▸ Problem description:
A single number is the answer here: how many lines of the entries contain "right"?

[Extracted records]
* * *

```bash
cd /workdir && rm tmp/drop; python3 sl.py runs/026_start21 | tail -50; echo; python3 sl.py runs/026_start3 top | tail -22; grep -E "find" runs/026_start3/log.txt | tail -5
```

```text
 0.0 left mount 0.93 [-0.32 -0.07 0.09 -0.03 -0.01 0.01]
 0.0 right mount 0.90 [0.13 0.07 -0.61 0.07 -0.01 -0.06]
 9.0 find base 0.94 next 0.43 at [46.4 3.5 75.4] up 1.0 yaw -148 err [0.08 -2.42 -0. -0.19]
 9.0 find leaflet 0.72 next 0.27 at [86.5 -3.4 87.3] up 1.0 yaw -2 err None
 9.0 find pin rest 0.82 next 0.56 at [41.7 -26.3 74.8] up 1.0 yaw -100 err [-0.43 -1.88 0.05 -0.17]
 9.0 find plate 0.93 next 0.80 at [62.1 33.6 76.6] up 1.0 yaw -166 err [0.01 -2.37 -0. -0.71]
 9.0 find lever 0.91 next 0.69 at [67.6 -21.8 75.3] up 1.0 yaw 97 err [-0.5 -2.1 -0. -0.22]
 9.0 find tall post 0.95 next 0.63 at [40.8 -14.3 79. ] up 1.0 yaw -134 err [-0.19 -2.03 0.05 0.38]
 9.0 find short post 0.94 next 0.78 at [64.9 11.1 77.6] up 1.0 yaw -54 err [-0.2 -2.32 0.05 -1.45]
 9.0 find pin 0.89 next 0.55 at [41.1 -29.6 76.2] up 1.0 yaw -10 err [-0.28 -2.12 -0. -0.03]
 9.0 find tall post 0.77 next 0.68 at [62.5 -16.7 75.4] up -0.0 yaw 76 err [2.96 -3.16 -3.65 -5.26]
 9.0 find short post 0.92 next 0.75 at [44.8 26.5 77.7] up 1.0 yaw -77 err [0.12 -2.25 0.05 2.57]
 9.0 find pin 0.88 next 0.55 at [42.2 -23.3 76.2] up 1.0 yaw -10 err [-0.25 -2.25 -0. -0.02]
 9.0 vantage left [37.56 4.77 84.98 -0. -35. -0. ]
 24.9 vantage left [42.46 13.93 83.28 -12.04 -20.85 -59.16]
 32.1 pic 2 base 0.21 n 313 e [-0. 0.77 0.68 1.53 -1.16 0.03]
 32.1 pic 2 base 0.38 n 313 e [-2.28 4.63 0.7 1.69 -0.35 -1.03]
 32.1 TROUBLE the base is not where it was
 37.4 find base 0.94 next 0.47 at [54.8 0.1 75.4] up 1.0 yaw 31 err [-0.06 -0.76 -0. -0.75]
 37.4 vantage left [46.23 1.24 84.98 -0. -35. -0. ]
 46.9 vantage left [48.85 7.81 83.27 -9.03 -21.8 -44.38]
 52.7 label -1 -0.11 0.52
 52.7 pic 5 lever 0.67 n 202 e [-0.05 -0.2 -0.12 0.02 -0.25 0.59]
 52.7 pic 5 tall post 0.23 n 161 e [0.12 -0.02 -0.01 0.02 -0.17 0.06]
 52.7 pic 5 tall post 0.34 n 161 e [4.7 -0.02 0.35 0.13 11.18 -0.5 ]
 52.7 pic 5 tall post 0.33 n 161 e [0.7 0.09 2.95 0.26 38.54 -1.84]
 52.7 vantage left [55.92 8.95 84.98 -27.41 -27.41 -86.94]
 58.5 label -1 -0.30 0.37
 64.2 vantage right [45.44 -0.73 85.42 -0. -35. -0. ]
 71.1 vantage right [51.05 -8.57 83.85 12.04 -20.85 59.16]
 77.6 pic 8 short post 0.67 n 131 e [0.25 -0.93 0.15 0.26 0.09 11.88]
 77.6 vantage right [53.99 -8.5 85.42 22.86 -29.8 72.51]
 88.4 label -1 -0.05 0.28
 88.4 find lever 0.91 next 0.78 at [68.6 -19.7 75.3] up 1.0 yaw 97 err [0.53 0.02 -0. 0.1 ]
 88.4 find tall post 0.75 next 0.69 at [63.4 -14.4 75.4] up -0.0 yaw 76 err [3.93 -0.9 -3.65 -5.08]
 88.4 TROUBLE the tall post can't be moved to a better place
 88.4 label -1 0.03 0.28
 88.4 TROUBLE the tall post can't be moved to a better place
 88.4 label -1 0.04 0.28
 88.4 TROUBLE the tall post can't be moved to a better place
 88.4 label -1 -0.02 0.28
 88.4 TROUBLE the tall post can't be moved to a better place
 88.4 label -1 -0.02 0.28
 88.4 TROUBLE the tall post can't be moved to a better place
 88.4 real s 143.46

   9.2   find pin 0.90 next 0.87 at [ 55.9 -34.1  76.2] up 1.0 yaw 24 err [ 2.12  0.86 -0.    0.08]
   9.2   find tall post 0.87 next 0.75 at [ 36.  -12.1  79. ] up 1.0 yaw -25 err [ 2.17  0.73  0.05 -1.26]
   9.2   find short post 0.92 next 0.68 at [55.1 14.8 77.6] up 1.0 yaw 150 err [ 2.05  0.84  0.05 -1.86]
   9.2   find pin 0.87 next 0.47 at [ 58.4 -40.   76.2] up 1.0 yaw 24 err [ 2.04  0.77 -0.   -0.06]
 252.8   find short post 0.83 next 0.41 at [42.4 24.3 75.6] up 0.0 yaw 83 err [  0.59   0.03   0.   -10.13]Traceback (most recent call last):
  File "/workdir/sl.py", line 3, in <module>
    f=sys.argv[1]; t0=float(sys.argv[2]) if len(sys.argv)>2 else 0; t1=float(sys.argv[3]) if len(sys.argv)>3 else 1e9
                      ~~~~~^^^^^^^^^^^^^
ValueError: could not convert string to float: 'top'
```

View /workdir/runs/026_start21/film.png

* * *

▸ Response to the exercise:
4